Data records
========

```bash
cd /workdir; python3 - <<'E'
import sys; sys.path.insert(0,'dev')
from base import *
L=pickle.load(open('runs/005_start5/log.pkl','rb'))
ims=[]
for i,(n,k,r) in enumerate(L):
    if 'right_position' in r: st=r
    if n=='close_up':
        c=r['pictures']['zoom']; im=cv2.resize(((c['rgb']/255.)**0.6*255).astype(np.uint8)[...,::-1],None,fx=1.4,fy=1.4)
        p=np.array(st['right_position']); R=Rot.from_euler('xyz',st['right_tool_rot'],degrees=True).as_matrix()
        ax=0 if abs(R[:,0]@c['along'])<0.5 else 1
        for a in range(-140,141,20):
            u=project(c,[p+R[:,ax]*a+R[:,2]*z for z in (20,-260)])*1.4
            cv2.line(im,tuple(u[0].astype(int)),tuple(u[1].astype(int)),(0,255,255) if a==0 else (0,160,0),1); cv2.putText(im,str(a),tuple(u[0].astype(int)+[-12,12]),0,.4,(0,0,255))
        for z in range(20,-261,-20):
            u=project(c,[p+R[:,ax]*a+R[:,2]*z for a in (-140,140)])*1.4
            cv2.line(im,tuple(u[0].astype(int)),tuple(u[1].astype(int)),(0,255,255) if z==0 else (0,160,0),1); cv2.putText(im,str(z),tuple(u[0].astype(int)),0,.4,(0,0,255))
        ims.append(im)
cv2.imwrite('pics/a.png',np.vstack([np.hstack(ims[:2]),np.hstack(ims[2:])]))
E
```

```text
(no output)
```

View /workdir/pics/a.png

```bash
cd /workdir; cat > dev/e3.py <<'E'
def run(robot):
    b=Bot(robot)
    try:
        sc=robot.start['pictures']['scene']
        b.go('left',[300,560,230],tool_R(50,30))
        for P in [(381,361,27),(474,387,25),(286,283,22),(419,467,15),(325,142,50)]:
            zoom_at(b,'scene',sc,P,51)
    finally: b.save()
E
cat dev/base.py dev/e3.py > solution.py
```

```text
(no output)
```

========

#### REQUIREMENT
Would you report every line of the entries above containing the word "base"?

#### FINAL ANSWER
from base import *
cat dev/base.py dev/e3.py > solution.py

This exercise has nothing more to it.